Sur ce sujet, nous nous coordonnons avec Declan Robinson (Pitch manager de l’AS Monaco et du Cercle Brugge) pour garantir un rendu optimal à la hauteur des exigences attendus. Néanmoins, nous restons deux entités distinctes, avec des équipes distinctes.

 

A quelles problématiques dois-tu faire face à Bruges ?

La météo reste un des facteurs les plus problématiques, notamment la forte pluviométrie qui n’est pas un mythe ! On se doit d’offrir en tout temps les meilleures conditions de jeu pour toutes les équipes. On développe des méthodes de travail et des plans d’actions spécifiques (bâches contre le gel, aération du sol…) pour chaque type de météo. C’est très motivant et satisfaisant pour mon équipe de réussir à combler les exigences du club, tout en s’adaptant au climat parfois capricieux.

Quel regard portes-tu sur la filière française ? Et notamment sur les problèmes de recrutement/formation ?
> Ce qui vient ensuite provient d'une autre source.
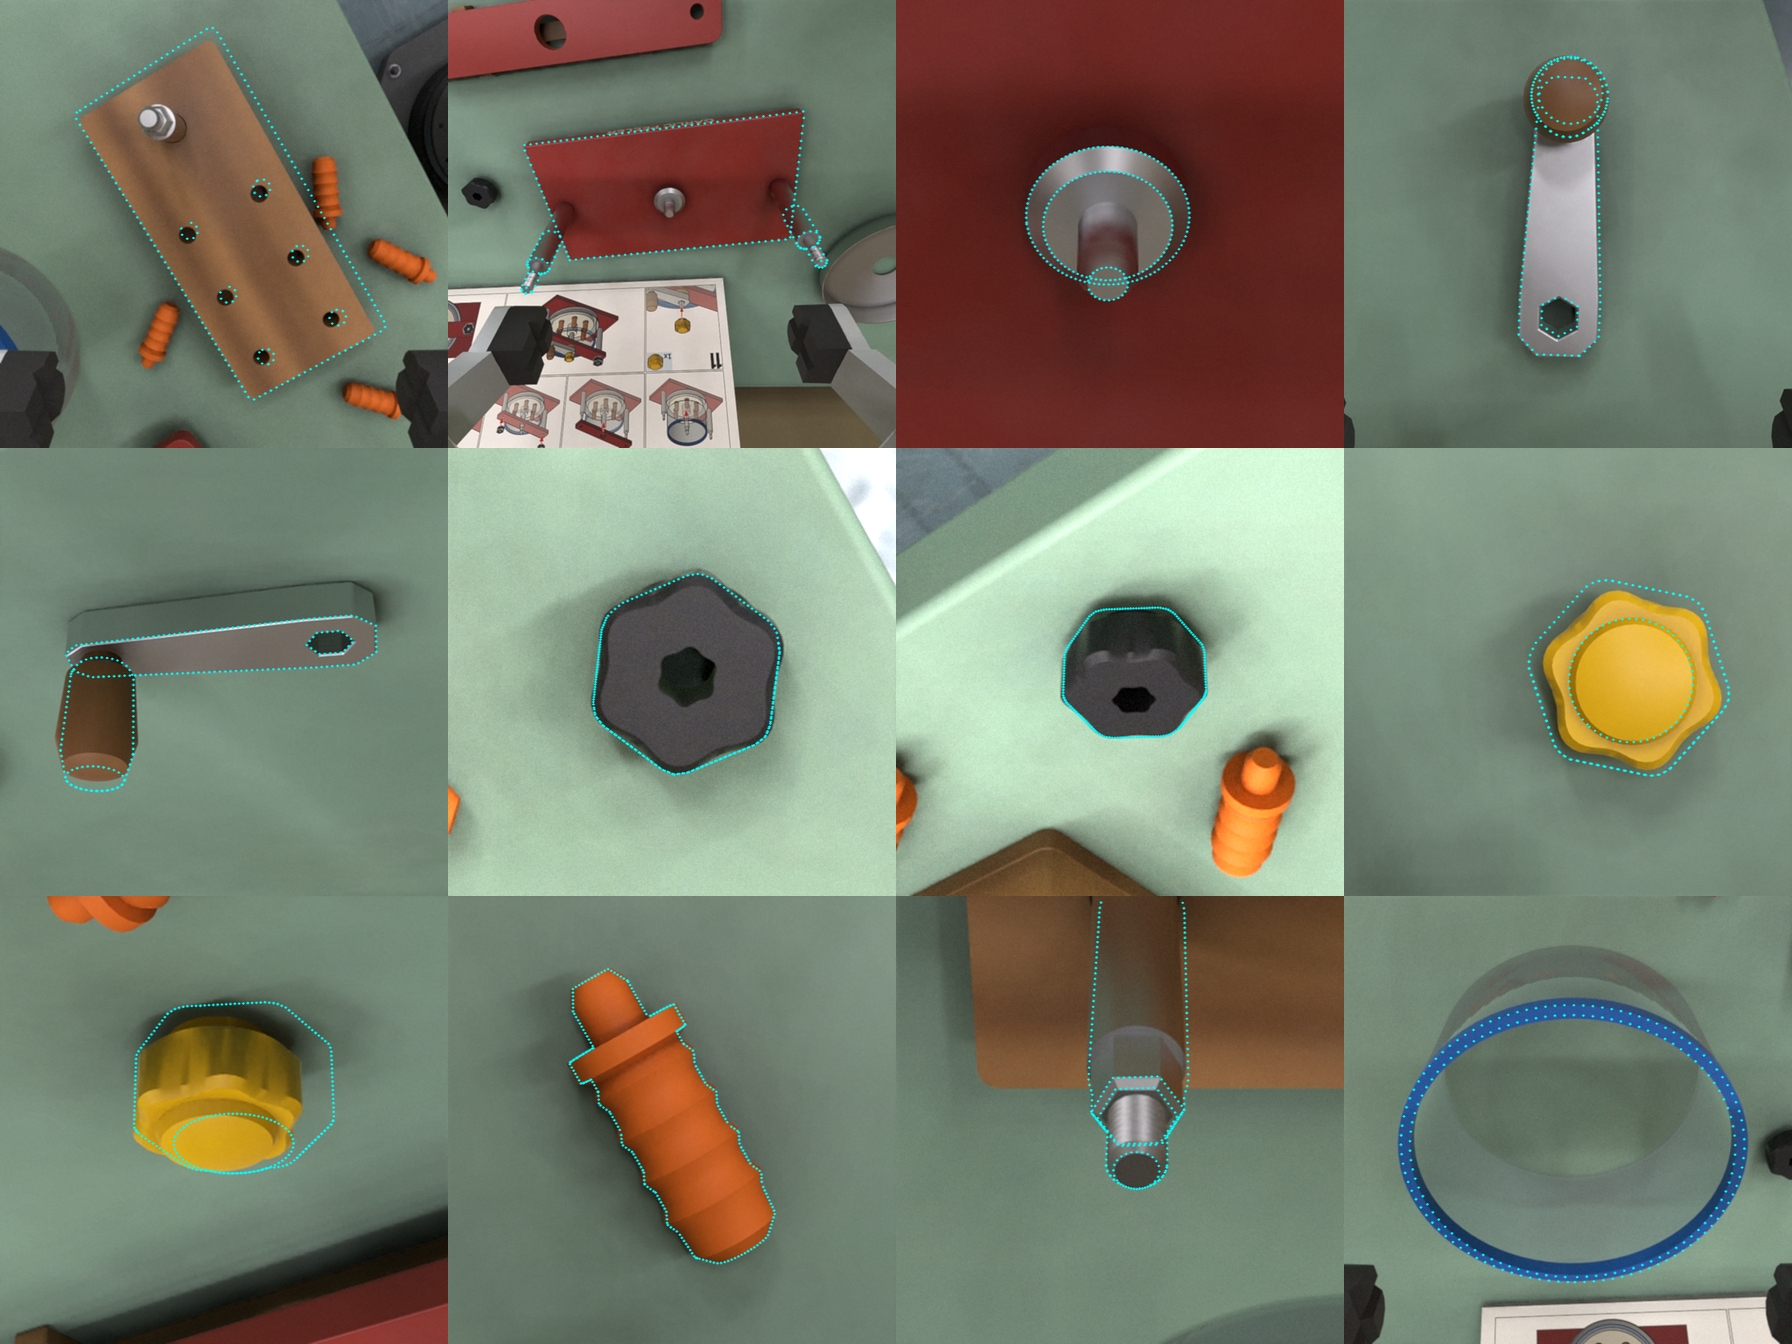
C’est vrai que nos métiers nous imposent régulièrement des horaires de travail en décalage avec la vie sociale ou familiale, des conditions de travail en extérieur qui peuvent rebuter, des salaires en début de carrière qui peuvent sembler faibles ou encore parfois un manque de reconnaissance pour notre profession. Néanmoins, sur ce dernier point, la France a accueilli en quelques mois la Coupe de monde de rugby et les jeux Olympiques, des événements regardés dans le monde entier. Ils ont mis en lumière l’investissement et le travail des femmes et des hommes engagés jour et nuit pour fournir les meilleures surfaces de jeu possibles. Il nous faut profiter de cette visibilité pour mettre en avant les atouts de notre profession : le sentiment de fierté de participer au rayonnement du savoir-faire français, prendre part à la ferveur des rassemblements sportifs et finalement être un acteur central du développement de la pratique du sport. Je mets personnellement un point d’honneur à former chaque saison un ou plusieurs apprentis pour développer la filière. 

 

Tu travailles avec Declan Robinson, comment se passe votre collaboration et que t’apprend-il ?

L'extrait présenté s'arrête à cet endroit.